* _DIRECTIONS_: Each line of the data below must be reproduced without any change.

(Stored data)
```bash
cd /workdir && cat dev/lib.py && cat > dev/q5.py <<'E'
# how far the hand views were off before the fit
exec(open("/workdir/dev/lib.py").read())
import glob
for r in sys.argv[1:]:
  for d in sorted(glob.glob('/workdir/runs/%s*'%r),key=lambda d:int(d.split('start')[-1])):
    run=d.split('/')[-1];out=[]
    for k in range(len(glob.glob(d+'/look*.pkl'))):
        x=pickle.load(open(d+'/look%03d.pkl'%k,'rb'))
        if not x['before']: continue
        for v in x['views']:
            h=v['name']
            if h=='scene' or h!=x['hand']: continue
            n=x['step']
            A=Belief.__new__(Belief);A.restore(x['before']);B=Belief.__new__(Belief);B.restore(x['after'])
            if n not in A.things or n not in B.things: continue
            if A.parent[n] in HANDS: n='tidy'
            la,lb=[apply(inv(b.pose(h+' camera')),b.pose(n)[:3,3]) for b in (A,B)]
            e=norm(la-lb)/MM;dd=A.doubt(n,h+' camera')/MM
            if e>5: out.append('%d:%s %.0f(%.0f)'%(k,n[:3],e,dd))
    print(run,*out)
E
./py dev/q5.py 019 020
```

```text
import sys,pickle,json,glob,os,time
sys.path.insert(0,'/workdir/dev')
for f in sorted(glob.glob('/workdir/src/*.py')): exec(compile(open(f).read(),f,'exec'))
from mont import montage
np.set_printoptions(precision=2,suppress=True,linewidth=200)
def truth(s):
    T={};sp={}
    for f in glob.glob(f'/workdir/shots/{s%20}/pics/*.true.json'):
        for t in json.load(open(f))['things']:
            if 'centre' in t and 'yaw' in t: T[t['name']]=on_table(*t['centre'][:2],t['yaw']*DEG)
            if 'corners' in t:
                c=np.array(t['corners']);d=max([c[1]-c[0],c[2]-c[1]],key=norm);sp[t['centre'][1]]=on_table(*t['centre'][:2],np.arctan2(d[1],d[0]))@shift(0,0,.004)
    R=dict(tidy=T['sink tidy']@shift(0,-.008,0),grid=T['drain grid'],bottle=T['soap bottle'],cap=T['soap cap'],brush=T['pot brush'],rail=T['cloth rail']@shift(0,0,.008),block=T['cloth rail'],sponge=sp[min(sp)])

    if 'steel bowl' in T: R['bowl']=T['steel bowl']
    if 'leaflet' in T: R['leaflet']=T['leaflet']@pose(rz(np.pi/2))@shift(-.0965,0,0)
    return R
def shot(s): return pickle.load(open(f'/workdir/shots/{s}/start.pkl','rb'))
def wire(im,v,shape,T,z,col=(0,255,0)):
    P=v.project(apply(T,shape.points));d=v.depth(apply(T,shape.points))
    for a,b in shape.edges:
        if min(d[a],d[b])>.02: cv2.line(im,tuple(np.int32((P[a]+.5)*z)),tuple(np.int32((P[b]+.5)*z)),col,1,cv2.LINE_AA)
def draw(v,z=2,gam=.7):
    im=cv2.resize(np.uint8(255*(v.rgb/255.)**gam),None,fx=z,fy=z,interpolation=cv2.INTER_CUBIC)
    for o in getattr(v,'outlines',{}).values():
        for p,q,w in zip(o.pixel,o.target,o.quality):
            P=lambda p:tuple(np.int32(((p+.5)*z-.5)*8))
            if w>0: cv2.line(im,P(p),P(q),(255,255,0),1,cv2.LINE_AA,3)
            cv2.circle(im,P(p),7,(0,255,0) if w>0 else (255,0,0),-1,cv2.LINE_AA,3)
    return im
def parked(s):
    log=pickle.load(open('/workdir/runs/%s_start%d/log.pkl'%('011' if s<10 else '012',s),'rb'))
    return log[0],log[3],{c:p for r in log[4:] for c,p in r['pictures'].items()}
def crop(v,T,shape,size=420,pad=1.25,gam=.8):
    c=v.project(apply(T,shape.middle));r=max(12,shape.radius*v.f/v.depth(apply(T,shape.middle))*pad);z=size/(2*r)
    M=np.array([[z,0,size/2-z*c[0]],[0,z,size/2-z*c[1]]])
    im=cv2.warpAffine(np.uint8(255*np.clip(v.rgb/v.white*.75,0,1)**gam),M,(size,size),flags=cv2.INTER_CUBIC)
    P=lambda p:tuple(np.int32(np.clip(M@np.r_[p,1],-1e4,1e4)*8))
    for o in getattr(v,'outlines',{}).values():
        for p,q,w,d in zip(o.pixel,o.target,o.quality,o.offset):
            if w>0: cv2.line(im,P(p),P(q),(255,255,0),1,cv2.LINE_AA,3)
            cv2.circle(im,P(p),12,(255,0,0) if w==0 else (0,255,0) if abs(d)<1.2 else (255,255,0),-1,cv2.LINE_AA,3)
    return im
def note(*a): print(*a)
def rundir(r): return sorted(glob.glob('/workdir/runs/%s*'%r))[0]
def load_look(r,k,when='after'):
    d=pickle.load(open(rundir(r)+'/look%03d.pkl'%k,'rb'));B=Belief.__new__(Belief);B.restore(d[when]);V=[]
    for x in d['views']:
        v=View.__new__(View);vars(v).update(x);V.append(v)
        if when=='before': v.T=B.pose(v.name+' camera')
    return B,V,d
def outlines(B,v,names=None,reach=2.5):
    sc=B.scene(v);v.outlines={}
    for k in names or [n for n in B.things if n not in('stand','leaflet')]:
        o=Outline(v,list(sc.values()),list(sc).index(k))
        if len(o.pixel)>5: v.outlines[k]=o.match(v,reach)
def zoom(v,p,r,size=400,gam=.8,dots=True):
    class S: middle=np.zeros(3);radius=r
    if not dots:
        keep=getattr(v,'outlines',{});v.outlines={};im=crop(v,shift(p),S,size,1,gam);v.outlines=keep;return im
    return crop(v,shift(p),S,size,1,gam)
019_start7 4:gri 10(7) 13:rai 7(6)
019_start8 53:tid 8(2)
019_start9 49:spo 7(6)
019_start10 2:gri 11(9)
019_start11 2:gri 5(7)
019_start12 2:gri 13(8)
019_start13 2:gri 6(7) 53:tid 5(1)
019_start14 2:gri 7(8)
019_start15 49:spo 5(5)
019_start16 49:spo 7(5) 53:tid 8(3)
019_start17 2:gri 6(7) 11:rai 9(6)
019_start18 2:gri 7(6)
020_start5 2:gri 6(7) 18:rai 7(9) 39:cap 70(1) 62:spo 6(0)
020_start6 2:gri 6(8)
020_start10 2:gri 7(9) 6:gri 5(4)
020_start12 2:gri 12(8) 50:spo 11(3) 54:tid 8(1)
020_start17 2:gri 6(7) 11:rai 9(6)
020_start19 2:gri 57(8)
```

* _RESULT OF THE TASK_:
```bash
cd /workdir && cat dev/lib.py && cat > dev/q5.py <<'E'
# how far the hand views were off before the fit
exec(open("/workdir/dev/lib.py").read())
import glob
for r in sys.argv[1:]:
  for d in sorted(glob.glob('/workdir/runs/%s*'%r),key=lambda d:int(d.split('start')[-1])):
    run=d.split('/')[-1];out=[]
    for k in range(len(glob.glob(d+'/look*.pkl'))):
        x=pickle.load(open(d+'/look%03d.pkl'%k,'rb'))
        if not x['before']: continue
        for v in x['views']:
            h=v['name']
            if h=='scene' or h!=x['hand']: continue
            n=x['step']
            A=Belief.__new__(Belief);A.restore(x['before']);B=Belief.__new__(Belief);B.restore(x['after'])
            if n not in A.things or n not in B.things: continue
            if A.parent[n] in HANDS: n='tidy'
            la,lb=[apply(inv(b.pose(h+' camera')),b.pose(n)[:3,3]) for b in (A,B)]
            e=norm(la-lb)/MM;dd=A.doubt(n,h+' camera')/MM
            if e>5: out.append('%d:%s %.0f(%.0f)'%(k,n[:3],e,dd))
    print(run,*out)
E
./py dev/q5.py 019 020
```

```text
import sys,pickle,json,glob,os,time
sys.path.insert(0,'/workdir/dev')
for f in sorted(glob.glob('/workdir/src/*.py')): exec(compile(open(f).read(),f,'exec'))
from mont import montage
np.set_printoptions(precision=2,suppress=True,linewidth=200)
def truth(s):
    T={};sp={}
    for f in glob.glob(f'/workdir/shots/{s%20}/pics/*.true.json'):
        for t in json.load(open(f))['things']:
            if 'centre' in t and 'yaw' in t: T[t['name']]=on_table(*t['centre'][:2],t['yaw']*DEG)
            if 'corners' in t:
                c=np.array(t['corners']);d=max([c[1]-c[0],c[2]-c[1]],key=norm);sp[t['centre'][1]]=on_table(*t['centre'][:2],np.arctan2(d[1],d[0]))@shift(0,0,.004)
    R=dict(tidy=T['sink tidy']@shift(0,-.008,0),grid=T['drain grid'],bottle=T['soap bottle'],cap=T['soap cap'],brush=T['pot brush'],rail=T['cloth rail']@shift(0,0,.008),block=T['cloth rail'],sponge=sp[min(sp)])

    if 'steel bowl' in T: R['bowl']=T['steel bowl']
    if 'leaflet' in T: R['leaflet']=T['leaflet']@pose(rz(np.pi/2))@shift(-.0965,0,0)
    return R
def shot(s): return pickle.load(open(f'/workdir/shots/{s}/start.pkl','rb'))
def wire(im,v,shape,T,z,col=(0,255,0)):
    P=v.project(apply(T,shape.points));d=v.depth(apply(T,shape.points))
    for a,b in shape.edges:
        if min(d[a],d[b])>.02: cv2.line(im,tuple(np.int32((P[a]+.5)*z)),tuple(np.int32((P[b]+.5)*z)),col,1,cv2.LINE_AA)
def draw(v,z=2,gam=.7):
    im=cv2.resize(np.uint8(255*(v.rgb/255.)**gam),None,fx=z,fy=z,interpolation=cv2.INTER_CUBIC)
    for o in getattr(v,'outlines',{}).values():
        for p,q,w in zip(o.pixel,o.target,o.quality):
            P=lambda p:tuple(np.int32(((p+.5)*z-.5)*8))
            if w>0: cv2.line(im,P(p),P(q),(255,255,0),1,cv2.LINE_AA,3)
            cv2.circle(im,P(p),7,(0,255,0) if w>0 else (255,0,0),-1,cv2.LINE_AA,3)
    return im
def parked(s):
    log=pickle.load(open('/workdir/runs/%s_start%d/log.pkl'%('011' if s<10 else '012',s),'rb'))
    return log[0],log[3],{c:p for r in log[4:] for c,p in r['pictures'].items()}
def crop(v,T,shape,size=420,pad=1.25,gam=.8):
    c=v.project(apply(T,shape.middle));r=max(12,shape.radius*v.f/v.depth(apply(T,shape.middle))*pad);z=size/(2*r)
    M=np.array([[z,0,size/2-z*c[0]],[0,z,size/2-z*c[1]]])
    im=cv2.warpAffine(np.uint8(255*np.clip(v.rgb/v.white*.75,0,1)**gam),M,(size,size),flags=cv2.INTER_CUBIC)
    P=lambda p:tuple(np.int32(np.clip(M@np.r_[p,1],-1e4,1e4)*8))
    for o in getattr(v,'outlines',{}).values():
        for p,q,w,d in zip(o.pixel,o.target,o.quality,o.offset):
            if w>0: cv2.line(im,P(p),P(q),(255,255,0),1,cv2.LINE_AA,3)
            cv2.circle(im,P(p),12,(255,0,0) if w==0 else (0,255,0) if abs(d)<1.2 else (255,255,0),-1,cv2.LINE_AA,3)
    return im
def note(*a): print(*a)
def rundir(r): return sorted(glob.glob('/workdir/runs/%s*'%r))[0]
def load_look(r,k,when='after'):
    d=pickle.load(open(rundir(r)+'/look%03d.pkl'%k,'rb'));B=Belief.__new__(Belief);B.restore(d[when]);V=[]
    for x in d['views']:
        v=View.__new__(View);vars(v).update(x);V.append(v)
        if when=='before': v.T=B.pose(v.name+' camera')
    return B,V,d
def outlines(B,v,names=None,reach=2.5):
    sc=B.scene(v);v.outlines={}
    for k in names or [n for n in B.things if n not in('stand','leaflet')]:
        o=Outline(v,list(sc.values()),list(sc).index(k))
        if len(o.pixel)>5: v.outlines[k]=o.match(v,reach)
def zoom(v,p,r,size=400,gam=.8,dots=True):
    class S: middle=np.zeros(3);radius=r
    if not dots:
        keep=getattr(v,'outlines',{});v.outlines={};im=crop(v,shift(p),S,size,1,gam);v.outlines=keep;return im
    return crop(v,shift(p),S,size,1,gam)
019_start7 4:gri 10(7) 13:rai 7(6)
019_start8 53:tid 8(2)
019_start9 49:spo 7(6)
019_start10 2:gri 11(9)
019_start11 2:gri 5(7)
019_start12 2:gri 13(8)
019_start13 2:gri 6(7) 53:tid 5(1)
019_start14 2:gri 7(8)
019_start15 49:spo 5(5)
019_start16 49:spo 7(5) 53:tid 8(3)
019_start17 2:gri 6(7) 11:rai 9(6)
019_start18 2:gri 7(6)
020_start5 2:gri 6(7) 18:rai 7(9) 39:cap 70(1) 62:spo 6(0)
020_start6 2:gri 6(8)
020_start10 2:gri 7(9) 6:gri 5(4)
020_start12 2:gri 12(8) 50:spo 11(3) 54:tid 8(1)
020_start17 2:gri 6(7) 11:rai 9(6)
020_start19 2:gri 57(8)
```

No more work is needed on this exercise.